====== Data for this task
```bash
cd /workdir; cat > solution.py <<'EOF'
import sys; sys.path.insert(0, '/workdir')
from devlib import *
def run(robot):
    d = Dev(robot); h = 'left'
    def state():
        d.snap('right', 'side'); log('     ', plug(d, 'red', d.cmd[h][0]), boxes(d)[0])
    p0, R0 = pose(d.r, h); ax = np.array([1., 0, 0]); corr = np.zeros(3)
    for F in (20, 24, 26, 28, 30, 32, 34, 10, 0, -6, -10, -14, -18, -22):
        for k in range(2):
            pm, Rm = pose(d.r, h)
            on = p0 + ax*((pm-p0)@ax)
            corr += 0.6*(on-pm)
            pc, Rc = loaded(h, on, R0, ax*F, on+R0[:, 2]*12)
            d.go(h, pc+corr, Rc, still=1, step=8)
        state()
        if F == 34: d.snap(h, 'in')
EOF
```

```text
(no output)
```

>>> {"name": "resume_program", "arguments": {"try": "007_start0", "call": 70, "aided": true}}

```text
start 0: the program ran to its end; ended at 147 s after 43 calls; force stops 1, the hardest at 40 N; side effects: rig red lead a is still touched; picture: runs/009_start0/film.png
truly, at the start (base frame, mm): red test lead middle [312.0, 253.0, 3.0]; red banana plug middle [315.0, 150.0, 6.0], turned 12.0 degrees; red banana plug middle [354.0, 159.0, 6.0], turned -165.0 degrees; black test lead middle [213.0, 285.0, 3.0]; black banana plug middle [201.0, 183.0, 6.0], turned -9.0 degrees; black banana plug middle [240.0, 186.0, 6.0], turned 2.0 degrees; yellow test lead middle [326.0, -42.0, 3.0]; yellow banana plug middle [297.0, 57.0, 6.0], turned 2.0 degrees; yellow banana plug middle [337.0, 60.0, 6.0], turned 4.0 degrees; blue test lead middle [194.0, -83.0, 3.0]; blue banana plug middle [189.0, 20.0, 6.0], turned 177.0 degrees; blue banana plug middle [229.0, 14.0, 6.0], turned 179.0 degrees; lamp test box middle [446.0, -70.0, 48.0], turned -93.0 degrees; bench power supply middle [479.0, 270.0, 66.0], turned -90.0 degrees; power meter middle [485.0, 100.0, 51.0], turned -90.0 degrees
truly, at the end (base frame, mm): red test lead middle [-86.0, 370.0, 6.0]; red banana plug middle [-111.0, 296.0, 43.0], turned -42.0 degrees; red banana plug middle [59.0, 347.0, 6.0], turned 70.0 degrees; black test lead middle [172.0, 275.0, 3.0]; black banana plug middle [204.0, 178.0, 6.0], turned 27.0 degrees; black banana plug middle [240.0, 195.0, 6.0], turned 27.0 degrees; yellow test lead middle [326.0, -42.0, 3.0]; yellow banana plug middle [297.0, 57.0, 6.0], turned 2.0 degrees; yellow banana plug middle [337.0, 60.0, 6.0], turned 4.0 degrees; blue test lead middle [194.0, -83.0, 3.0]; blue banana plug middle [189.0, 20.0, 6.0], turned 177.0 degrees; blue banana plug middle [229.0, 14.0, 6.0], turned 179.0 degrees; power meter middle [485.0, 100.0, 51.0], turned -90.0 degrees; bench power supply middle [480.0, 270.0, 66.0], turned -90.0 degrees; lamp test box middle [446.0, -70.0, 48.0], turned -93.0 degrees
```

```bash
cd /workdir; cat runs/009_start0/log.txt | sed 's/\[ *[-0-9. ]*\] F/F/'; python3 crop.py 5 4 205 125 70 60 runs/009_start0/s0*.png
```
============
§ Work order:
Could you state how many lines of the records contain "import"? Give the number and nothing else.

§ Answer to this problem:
2